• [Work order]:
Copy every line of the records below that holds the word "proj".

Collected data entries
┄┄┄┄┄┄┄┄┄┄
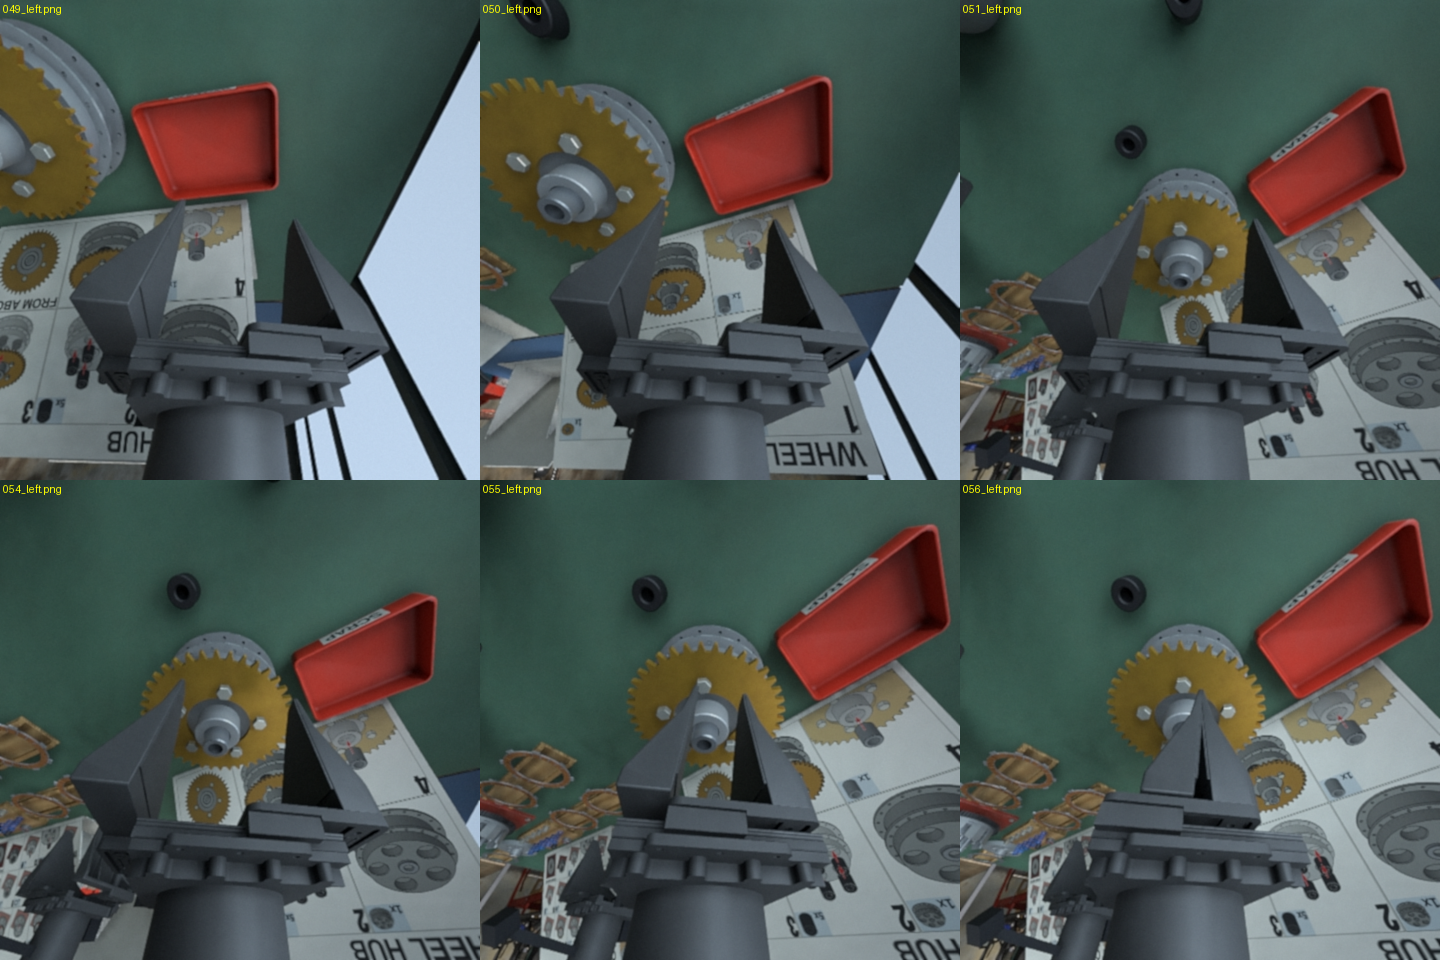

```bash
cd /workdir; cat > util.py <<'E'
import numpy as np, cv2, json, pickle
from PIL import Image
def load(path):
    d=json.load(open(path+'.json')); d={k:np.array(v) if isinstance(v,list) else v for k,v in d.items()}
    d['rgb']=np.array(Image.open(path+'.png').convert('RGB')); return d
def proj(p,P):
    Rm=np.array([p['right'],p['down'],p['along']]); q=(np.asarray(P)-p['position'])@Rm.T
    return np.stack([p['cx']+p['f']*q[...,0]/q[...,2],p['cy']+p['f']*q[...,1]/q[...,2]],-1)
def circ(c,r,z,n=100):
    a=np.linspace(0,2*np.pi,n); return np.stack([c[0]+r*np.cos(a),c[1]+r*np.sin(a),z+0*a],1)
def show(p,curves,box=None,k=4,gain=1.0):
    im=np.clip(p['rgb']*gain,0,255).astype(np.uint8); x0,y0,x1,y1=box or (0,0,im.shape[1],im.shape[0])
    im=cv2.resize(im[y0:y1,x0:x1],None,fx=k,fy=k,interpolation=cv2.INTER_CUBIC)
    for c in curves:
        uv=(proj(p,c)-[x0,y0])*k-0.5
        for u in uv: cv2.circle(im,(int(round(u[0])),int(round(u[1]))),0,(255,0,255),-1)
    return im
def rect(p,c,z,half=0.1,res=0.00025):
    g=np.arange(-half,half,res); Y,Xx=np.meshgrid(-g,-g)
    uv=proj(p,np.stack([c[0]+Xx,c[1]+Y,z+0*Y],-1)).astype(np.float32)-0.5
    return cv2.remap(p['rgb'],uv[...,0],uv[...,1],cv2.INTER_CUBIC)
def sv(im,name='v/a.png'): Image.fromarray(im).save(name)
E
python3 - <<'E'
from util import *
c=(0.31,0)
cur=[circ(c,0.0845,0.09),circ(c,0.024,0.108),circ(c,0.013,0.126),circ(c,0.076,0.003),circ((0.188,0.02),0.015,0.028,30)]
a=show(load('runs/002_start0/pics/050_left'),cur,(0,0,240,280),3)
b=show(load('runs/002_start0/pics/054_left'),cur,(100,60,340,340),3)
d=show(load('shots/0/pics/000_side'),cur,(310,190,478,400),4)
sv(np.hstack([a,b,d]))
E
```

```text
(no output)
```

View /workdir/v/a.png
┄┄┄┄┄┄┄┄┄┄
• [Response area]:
def proj(p,P):
        uv=(proj(p,c)-[x0,y0])*k-0.5
    uv=proj(p,np.stack([c[0]+Xx,c[1]+Y,z+0*Y],-1)).astype(np.float32)-0.5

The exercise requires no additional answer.